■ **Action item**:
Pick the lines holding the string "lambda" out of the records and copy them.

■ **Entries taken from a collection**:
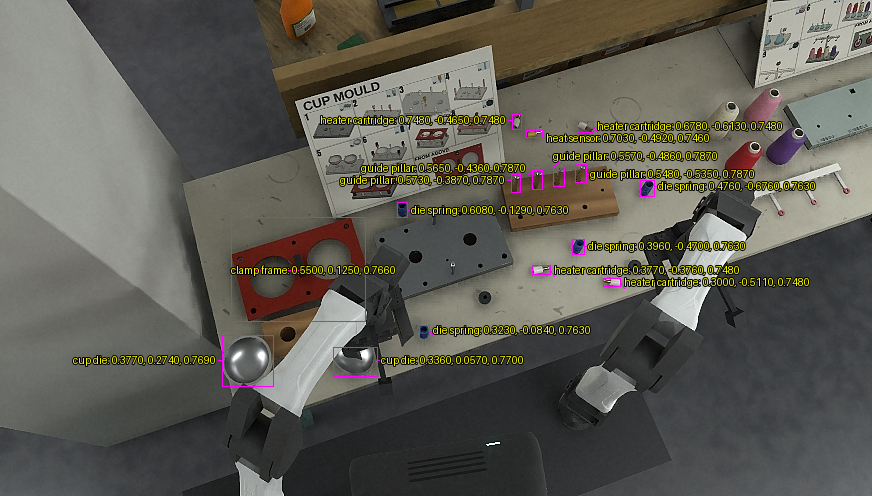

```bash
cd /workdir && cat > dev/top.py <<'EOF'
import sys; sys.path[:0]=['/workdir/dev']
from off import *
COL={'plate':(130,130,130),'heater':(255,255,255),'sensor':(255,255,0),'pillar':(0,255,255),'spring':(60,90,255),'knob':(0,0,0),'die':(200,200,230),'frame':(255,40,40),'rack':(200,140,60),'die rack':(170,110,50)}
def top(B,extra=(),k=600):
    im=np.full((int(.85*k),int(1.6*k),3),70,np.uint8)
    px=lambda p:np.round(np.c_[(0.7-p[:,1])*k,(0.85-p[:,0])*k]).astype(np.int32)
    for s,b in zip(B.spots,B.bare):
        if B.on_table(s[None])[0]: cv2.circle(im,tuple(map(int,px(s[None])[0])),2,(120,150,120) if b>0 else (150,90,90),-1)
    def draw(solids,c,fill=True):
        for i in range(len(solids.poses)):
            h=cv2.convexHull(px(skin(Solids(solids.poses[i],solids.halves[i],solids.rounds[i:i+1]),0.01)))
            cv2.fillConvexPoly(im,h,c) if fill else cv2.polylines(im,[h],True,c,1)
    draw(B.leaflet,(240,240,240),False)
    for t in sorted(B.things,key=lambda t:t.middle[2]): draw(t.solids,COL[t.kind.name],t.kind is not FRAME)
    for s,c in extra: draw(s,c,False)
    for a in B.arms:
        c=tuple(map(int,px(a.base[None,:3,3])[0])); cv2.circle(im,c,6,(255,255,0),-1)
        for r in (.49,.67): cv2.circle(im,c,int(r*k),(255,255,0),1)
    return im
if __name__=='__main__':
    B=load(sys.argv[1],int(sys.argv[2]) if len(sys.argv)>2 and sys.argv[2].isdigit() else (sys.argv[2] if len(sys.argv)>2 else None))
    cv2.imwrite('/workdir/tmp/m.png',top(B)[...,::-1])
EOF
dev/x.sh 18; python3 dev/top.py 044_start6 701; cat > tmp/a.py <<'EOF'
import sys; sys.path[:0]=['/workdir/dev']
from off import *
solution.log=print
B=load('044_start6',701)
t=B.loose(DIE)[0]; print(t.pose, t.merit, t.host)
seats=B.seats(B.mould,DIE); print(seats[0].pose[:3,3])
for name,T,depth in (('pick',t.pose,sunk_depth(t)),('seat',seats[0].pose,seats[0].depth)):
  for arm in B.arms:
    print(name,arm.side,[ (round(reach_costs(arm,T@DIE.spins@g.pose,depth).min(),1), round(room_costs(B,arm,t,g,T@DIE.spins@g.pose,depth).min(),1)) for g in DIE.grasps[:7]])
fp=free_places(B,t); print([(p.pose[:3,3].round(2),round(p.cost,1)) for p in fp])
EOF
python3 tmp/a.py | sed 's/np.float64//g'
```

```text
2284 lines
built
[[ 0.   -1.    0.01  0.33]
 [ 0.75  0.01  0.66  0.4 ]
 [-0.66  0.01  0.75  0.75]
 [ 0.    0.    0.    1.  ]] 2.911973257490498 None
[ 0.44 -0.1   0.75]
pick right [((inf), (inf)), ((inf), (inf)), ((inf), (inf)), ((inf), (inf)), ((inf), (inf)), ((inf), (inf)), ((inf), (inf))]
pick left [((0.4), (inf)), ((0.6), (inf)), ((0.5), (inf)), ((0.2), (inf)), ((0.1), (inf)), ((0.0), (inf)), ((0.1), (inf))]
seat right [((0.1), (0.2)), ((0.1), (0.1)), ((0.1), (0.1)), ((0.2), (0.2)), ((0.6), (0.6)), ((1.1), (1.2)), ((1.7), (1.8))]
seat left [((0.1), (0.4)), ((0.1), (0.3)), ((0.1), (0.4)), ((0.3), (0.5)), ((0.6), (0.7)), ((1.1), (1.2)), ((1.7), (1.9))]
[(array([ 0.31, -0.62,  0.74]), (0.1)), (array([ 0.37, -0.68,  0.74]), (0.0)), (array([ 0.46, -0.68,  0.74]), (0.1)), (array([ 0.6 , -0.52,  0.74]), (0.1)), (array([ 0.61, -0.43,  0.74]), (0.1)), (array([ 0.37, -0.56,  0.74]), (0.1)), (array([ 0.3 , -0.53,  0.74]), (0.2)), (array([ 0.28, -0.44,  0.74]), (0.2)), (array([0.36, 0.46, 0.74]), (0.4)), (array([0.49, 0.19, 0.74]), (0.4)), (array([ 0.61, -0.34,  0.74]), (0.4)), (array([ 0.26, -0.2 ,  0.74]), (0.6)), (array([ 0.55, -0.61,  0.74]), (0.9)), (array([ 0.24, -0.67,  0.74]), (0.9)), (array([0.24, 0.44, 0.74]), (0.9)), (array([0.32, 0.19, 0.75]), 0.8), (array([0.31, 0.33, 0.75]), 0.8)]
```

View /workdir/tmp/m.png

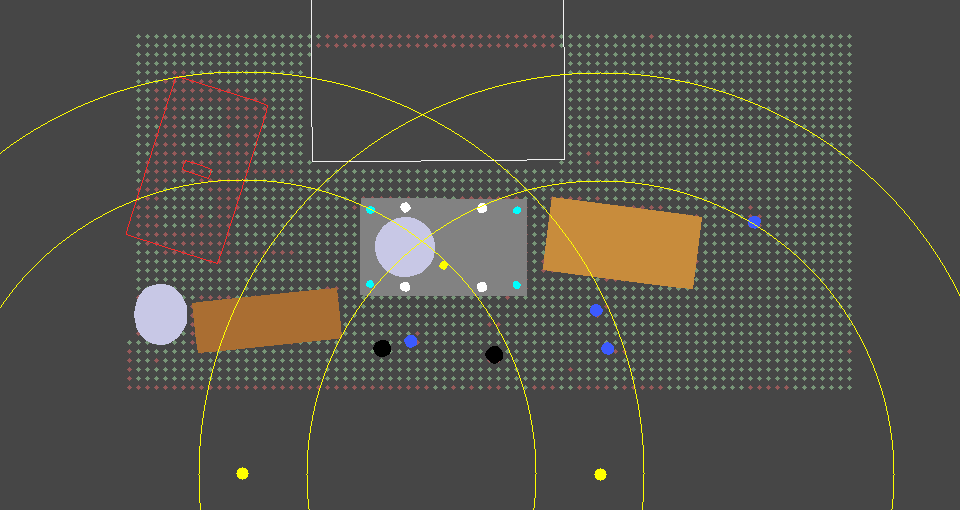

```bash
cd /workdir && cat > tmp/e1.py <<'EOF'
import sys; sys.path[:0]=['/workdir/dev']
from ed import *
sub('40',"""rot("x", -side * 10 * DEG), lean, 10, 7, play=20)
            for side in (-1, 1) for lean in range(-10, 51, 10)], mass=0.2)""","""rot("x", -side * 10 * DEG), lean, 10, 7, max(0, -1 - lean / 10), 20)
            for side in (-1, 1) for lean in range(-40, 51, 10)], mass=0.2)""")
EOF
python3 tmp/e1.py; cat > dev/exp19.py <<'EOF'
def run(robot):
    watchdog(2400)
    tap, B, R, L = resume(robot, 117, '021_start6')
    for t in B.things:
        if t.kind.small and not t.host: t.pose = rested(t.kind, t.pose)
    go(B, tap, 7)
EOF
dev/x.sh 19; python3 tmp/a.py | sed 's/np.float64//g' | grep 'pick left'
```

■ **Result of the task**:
    px=lambda p:np.round(np.c_[(0.7-p[:,1])*k,(0.85-p[:,0])*k]).astype(np.int32)
    for t in sorted(B.things,key=lambda t:t.middle[2]): draw(t.solids,COL[t.kind.name],t.kind is not FRAME)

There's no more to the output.